Regarding the lack of difference at follow-up the authors suggest that
"...the absence of a treatment-as-usual control condition complicates interpretation of the absence of a significant difference between the two groups at 24 weeks. Although, as hypothesised, the large effect of AVATAR is maintained after therapy up to 24 weeks, participants who received supportive counselling show a small improvement after therapy, reducing the between group difference." (my italics)
This is curious as the authors when discussing limitations of their previous Avatar Therapy trial concluded the opposite (quite correctly):
"By comparing Avatar Therapy with TAU we did not control for the time and attention paid by the therapist to patients receiving the therapy. In the proposed replication study we will include an active control of supportive counselling" (Leff et al 2013, p.5)

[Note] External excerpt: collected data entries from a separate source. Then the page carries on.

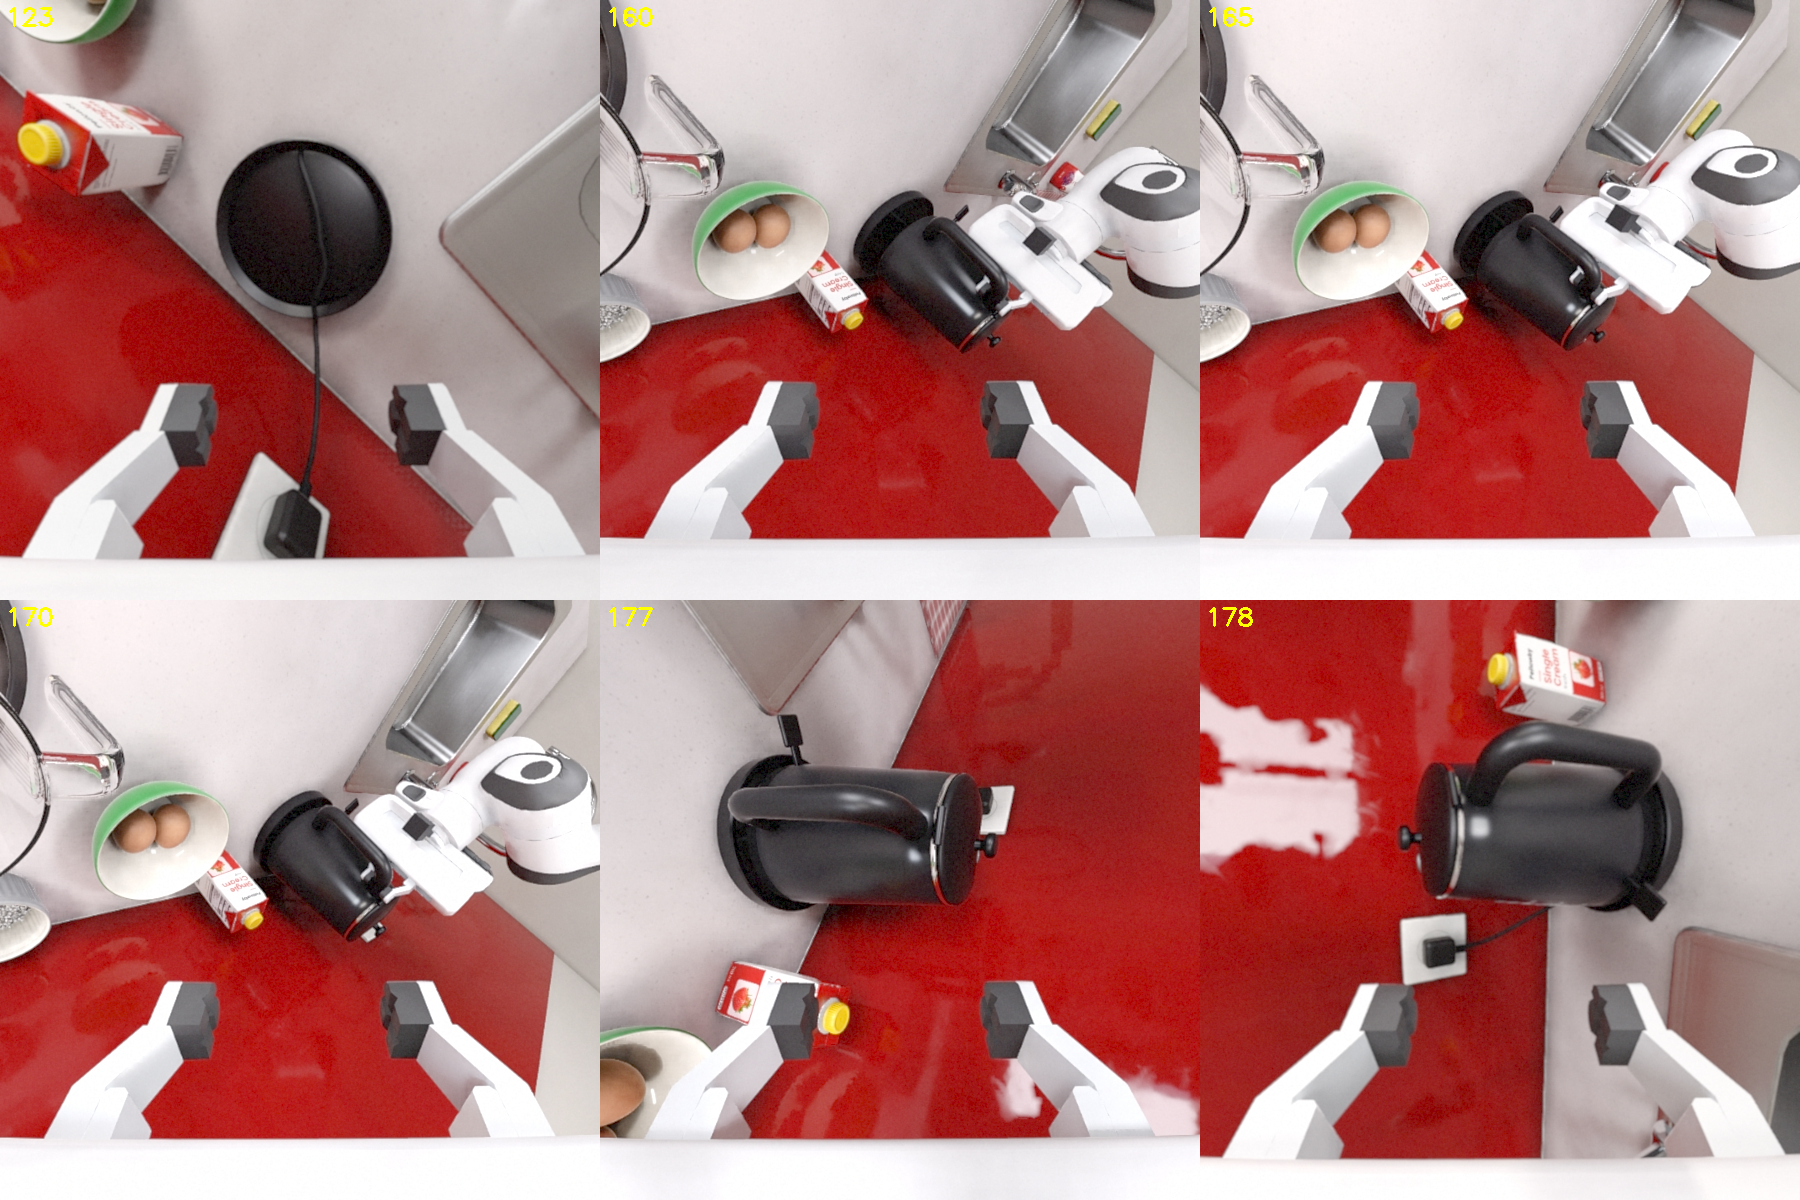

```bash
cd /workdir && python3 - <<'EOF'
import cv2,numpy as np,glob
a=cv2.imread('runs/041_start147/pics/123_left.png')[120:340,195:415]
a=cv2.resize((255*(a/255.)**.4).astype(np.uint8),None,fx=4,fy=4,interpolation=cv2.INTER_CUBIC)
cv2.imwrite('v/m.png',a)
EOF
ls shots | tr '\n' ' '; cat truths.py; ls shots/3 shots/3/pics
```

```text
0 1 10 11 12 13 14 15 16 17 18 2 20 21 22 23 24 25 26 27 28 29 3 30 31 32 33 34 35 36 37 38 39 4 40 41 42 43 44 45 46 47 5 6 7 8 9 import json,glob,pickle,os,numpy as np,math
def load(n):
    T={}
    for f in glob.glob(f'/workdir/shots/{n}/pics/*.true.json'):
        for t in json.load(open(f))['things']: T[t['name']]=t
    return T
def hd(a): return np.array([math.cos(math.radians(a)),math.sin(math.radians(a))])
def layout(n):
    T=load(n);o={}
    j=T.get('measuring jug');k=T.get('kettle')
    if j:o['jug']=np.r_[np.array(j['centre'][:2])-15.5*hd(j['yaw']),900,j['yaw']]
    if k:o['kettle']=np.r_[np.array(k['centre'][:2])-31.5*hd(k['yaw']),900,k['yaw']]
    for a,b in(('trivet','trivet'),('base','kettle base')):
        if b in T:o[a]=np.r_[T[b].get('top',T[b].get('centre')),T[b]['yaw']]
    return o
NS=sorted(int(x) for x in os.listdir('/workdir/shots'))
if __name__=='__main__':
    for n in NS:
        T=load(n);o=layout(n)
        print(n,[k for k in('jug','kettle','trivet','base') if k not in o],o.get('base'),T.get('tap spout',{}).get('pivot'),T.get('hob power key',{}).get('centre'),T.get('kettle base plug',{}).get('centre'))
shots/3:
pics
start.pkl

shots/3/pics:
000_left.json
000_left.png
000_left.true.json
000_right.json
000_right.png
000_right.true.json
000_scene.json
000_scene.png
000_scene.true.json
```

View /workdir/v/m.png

Second, to argue that "participants who received supportive counselling show a small improvement after therapy, reducing the between group difference" is somewhat bizarre - leaving aside the obvious therapeutic allegiance issue, when is a 'small' improvement for Supportive Counselling, a 'large' effect for Avatar Therapy?
The bottom line is that Supportive Counselling had a therapeutic effect that was much larger than anticipated and at follow-up was comparable to that of Avatar Therapy. The main difference is that the benefit attributable to Supportive Counselling persisted throughout the whole trial and was on an upward trend, while the benefit of Avatar Therapy was restricted to the initial testing phase...and then plateaued.
So, at the end of the trial, Supportive Counselling and Avatar therapy did not differ in efficacy on any of 26 measures...and on many key indicators, supportive counselling was still reducing the key outcome measures while Avatar therapy had plateaued ...we might even wonder what would emerge if the two groups had been tested another 12 weeks later.